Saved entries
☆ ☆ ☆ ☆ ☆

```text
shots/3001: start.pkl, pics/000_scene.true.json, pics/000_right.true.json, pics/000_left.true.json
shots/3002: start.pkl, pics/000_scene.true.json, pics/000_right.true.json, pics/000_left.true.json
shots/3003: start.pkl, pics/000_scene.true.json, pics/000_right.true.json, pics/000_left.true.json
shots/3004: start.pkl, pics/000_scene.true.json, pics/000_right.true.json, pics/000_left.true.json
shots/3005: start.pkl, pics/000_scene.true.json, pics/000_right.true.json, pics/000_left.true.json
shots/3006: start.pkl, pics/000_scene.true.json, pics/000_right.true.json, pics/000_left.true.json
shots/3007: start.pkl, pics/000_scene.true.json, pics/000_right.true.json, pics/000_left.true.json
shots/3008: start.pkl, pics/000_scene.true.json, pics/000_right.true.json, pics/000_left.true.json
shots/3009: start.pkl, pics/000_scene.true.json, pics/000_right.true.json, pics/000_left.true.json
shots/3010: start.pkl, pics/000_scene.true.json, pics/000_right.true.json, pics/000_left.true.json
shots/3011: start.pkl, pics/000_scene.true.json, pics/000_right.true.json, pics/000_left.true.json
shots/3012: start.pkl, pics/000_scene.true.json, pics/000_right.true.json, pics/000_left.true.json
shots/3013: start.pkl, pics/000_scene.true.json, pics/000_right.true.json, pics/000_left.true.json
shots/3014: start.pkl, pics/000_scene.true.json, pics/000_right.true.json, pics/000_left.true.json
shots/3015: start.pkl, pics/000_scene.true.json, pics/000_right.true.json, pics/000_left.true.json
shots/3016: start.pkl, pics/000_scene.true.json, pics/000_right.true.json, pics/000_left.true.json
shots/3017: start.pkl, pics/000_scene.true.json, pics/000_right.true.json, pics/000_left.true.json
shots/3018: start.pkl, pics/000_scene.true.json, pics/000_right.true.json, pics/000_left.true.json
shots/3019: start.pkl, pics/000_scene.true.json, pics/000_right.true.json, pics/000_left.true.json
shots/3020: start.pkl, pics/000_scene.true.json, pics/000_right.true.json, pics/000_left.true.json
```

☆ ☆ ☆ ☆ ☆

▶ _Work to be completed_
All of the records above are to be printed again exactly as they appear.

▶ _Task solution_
```text
shots/3001: start.pkl, pics/000_scene.true.json, pics/000_right.true.json, pics/000_left.true.json
shots/3002: start.pkl, pics/000_scene.true.json, pics/000_right.true.json, pics/000_left.true.json
shots/3003: start.pkl, pics/000_scene.true.json, pics/000_right.true.json, pics/000_left.true.json
shots/3004: start.pkl, pics/000_scene.true.json, pics/000_right.true.json, pics/000_left.true.json
shots/3005: start.pkl, pics/000_scene.true.json, pics/000_right.true.json, pics/000_left.true.json
shots/3006: start.pkl, pics/000_scene.true.json, pics/000_right.true.json, pics/000_left.true.json
shots/3007: start.pkl, pics/000_scene.true.json, pics/000_right.true.json, pics/000_left.true.json
shots/3008: start.pkl, pics/000_scene.true.json, pics/000_right.true.json, pics/000_left.true.json
shots/3009: start.pkl, pics/000_scene.true.json, pics/000_right.true.json, pics/000_left.true.json
shots/3010: start.pkl, pics/000_scene.true.json, pics/000_right.true.json, pics/000_left.true.json
shots/3011: start.pkl, pics/000_scene.true.json, pics/000_right.true.json, pics/000_left.true.json
shots/3012: start.pkl, pics/000_scene.true.json, pics/000_right.true.json, pics/000_left.true.json
shots/3013: start.pkl, pics/000_scene.true.json, pics/000_right.true.json, pics/000_left.true.json
shots/3014: start.pkl, pics/000_scene.true.json, pics/000_right.true.json, pics/000_left.true.json
shots/3015: start.pkl, pics/000_scene.true.json, pics/000_right.true.json, pics/000_left.true.json
shots/3016: start.pkl, pics/000_scene.true.json, pics/000_right.true.json, pics/000_left.true.json
shots/3017: start.pkl, pics/000_scene.true.json, pics/000_right.true.json, pics/000_left.true.json
shots/3018: start.pkl, pics/000_scene.true.json, pics/000_right.true.json, pics/000_left.true.json
shots/3019: start.pkl, pics/000_scene.true.json, pics/000_right.true.json, pics/000_left.true.json
shots/3020: start.pkl, pics/000_scene.true.json, pics/000_right.true.json, pics/000_left.true.json
```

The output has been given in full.